Electrostatic networks in natural enzymes: What can we learn for protein engineering?
Tuesday, November 27, 2018
1:00 p.m., Room 202 MRB
Professor Mary Jo Ondrechen
Department of Chemistry and Chemical Biology
Electrostatic interactions across networks of residues are important features that give natural enzymes their catalytic power. Understanding these networks is necessary to learn how to build these properties into in silico enzyme designs. Partial Order Optimum Likelihood (POOL) is a machine learning method developed by us to predict residues important for function, using the 3D structure of the query protein. The input features to POOL are based on computed electrostatic and chemical properties from THEMATICS. These input features are measures of the strength of coupling between protonation events, as catalytic sites in proteins are characterized by networks of strongly coupled protonation states.
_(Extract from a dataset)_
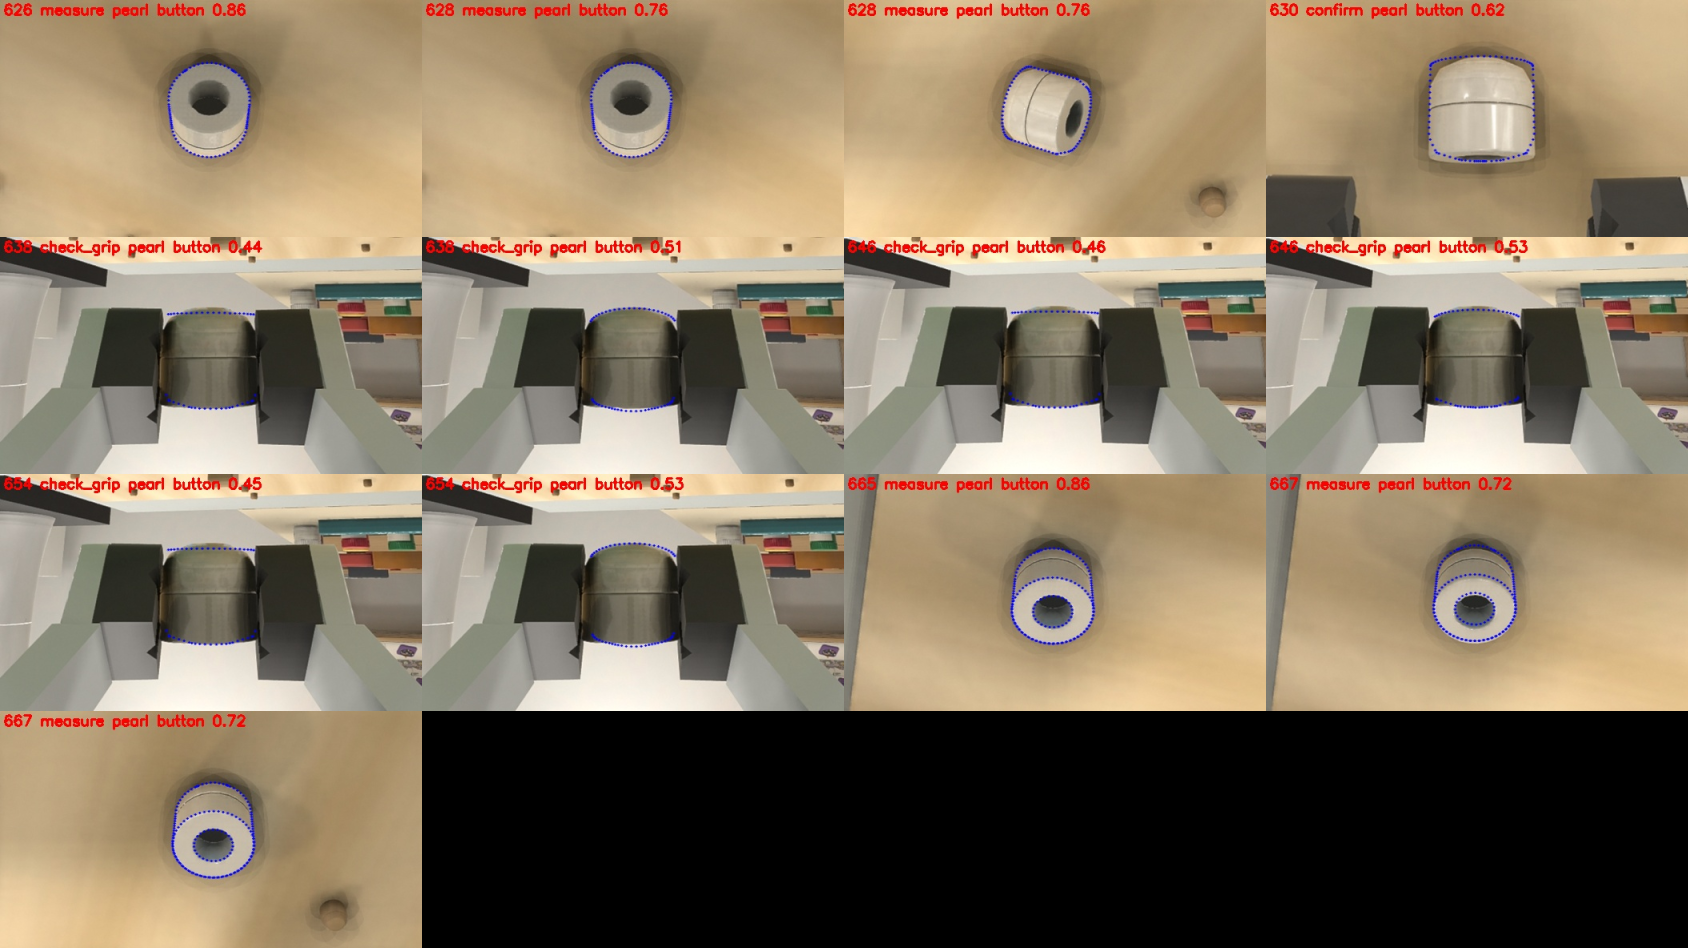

These networks impart the necessary electrostatic, proton- transfer, and ligand binding properties to the active residues in the first layer around the reacting substrate molecule(s). Typically these networks include first-, second-, and sometimes third- layer residues. POOL-predicted, multi-layer active sites with significant participation by distal residues have been verified experimentally by site-directed mutagenesis and kinetics assays for Ps. putida nitrile hydratase, human phosphoglucose isomerase, E. coli replicative DNA polymerase Pol III, E. coli Y family DNA polymerase DinB, and E. coli ornithine transcarbamoylase. In designed enzymes, such as retroaldolases, the residue-specific input features to POOL – measures of the strength of coupling between protonation equilibria – rise as the enzymes evolve to higher rates of catalytic turnover. We show that high values for these measures in the catalytic residues constitute one necessary feature for catalytic activity. An approach to build these properties into the initial designs is proposed. Acknowledgment: NSF MCB-1517290.